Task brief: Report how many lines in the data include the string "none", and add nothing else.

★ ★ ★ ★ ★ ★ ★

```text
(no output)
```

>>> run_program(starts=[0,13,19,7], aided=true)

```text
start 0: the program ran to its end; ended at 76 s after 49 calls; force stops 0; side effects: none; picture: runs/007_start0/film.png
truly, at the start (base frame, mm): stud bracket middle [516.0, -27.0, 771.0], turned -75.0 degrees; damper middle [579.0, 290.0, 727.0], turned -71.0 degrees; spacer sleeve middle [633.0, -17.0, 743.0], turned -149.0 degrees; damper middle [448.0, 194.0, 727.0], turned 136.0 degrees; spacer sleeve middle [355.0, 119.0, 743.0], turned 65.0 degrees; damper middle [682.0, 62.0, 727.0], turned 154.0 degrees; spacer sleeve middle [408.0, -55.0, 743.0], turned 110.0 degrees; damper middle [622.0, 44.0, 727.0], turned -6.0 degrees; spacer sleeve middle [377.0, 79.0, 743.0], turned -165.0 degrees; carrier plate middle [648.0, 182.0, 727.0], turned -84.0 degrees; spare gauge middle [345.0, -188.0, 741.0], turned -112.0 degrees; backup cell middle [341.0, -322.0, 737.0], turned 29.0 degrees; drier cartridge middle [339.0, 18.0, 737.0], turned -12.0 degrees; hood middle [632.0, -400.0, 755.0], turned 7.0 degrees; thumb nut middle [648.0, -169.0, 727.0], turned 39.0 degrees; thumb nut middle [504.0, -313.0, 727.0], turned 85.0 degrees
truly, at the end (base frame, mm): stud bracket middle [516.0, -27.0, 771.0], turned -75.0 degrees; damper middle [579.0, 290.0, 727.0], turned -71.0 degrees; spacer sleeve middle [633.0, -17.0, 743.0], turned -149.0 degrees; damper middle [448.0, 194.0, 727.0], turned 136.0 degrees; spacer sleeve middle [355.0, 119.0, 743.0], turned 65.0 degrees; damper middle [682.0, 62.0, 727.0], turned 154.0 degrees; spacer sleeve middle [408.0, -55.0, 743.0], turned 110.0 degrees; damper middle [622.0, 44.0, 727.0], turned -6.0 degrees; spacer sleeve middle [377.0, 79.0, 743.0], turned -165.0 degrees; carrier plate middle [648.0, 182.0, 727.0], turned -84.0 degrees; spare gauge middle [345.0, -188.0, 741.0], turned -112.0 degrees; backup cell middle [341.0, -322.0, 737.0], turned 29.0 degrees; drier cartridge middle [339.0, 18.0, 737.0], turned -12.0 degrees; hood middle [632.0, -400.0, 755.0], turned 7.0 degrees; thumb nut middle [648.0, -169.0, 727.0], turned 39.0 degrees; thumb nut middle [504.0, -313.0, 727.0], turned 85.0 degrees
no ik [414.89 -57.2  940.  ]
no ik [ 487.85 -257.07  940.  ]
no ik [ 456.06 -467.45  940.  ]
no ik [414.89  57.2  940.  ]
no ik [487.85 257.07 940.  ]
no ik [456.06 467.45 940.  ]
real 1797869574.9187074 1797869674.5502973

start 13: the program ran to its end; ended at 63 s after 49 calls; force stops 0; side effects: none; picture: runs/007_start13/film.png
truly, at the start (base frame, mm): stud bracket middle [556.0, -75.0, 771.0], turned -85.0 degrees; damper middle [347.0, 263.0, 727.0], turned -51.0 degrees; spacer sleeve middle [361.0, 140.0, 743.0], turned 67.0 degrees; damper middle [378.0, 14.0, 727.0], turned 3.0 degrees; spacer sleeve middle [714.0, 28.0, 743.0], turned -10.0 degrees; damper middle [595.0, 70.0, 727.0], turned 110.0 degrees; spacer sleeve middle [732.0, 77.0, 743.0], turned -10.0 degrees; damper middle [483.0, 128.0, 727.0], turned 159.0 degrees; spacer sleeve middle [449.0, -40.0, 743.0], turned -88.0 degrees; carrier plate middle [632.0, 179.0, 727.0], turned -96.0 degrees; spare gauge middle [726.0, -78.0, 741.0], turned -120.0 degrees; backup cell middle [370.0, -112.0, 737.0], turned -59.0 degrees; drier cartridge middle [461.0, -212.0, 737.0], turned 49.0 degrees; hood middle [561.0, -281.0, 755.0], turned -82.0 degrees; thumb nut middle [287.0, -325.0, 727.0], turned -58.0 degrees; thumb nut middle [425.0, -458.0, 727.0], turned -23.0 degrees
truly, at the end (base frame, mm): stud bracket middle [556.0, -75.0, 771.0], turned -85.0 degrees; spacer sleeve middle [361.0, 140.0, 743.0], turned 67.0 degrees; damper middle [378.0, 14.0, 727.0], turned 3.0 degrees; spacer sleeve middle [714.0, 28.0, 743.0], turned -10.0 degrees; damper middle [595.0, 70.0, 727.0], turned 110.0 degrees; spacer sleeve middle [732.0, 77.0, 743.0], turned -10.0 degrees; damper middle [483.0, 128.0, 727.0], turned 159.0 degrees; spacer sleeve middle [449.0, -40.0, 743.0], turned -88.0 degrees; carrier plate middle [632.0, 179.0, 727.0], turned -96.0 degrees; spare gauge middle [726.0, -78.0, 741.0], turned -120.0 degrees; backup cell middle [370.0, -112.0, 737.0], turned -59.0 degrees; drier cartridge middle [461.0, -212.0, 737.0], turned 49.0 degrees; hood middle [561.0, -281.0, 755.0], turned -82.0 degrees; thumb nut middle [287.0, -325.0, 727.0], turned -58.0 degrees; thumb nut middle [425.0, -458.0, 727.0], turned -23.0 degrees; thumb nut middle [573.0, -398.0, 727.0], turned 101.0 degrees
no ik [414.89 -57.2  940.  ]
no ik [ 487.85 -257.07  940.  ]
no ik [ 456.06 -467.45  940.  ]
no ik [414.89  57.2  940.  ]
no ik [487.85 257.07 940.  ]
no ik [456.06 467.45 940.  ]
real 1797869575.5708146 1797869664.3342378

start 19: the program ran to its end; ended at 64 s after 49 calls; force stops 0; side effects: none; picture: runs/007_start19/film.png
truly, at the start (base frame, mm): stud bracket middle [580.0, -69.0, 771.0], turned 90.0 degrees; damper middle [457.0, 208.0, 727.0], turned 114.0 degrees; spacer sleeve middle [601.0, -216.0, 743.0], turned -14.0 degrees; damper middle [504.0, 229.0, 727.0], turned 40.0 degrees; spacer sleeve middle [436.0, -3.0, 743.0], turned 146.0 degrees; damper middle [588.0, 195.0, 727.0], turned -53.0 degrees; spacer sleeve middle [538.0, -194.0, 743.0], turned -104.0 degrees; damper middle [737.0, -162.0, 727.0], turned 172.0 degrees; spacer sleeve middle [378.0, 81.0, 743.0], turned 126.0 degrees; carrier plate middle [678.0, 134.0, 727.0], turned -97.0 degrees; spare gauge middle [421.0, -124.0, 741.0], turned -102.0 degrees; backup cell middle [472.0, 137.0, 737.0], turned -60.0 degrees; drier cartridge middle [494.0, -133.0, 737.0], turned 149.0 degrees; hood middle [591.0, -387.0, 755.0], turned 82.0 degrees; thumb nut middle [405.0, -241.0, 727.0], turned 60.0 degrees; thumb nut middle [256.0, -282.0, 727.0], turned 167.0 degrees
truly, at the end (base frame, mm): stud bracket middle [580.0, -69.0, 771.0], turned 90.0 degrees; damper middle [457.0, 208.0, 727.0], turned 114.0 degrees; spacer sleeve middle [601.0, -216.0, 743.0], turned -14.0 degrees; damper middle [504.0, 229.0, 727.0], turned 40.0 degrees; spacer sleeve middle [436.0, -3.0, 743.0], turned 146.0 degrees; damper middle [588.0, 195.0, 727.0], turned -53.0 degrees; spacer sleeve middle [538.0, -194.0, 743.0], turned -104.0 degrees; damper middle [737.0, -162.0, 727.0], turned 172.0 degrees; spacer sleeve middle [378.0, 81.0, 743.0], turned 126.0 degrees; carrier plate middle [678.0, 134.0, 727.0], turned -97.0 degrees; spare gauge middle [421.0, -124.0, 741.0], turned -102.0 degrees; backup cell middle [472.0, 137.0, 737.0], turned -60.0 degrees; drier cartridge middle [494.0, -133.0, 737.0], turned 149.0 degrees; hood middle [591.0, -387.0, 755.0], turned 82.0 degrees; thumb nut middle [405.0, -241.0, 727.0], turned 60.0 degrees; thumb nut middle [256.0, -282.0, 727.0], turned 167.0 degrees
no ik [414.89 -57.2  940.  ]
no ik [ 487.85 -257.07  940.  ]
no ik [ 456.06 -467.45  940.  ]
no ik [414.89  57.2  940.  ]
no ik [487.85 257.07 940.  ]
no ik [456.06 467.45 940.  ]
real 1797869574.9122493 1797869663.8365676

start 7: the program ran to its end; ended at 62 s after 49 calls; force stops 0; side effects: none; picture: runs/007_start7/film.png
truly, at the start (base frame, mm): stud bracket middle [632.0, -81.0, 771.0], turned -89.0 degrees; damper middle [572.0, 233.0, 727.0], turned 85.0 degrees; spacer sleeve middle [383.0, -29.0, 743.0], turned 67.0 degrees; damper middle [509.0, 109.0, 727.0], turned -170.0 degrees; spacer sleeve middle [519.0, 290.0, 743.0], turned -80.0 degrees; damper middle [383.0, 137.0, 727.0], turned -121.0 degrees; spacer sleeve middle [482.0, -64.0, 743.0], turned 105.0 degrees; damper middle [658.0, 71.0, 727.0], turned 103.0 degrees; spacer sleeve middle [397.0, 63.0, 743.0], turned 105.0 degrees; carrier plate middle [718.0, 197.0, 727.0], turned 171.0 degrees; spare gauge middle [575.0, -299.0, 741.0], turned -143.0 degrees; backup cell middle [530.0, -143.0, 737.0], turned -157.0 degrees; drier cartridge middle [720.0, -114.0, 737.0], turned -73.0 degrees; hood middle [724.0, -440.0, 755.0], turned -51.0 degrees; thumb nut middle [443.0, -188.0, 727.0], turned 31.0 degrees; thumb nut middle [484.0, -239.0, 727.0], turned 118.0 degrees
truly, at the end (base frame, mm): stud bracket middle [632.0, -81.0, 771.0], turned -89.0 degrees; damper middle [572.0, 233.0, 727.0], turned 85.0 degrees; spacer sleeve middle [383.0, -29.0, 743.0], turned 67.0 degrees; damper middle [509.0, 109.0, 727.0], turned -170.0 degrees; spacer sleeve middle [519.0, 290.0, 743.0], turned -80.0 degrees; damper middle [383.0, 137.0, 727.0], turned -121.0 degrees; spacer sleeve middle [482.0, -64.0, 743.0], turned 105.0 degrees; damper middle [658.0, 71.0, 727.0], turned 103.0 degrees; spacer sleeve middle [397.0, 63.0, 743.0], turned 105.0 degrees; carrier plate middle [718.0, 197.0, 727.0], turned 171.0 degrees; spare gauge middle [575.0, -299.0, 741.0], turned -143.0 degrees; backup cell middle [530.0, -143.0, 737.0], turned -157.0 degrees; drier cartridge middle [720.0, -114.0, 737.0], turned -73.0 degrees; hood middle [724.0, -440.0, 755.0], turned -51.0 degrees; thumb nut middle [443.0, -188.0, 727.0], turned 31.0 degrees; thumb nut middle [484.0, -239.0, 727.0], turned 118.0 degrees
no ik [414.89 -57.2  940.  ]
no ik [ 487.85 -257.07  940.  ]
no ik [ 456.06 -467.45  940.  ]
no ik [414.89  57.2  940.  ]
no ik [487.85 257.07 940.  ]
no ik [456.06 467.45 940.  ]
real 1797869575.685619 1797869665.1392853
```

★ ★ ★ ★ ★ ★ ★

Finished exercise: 4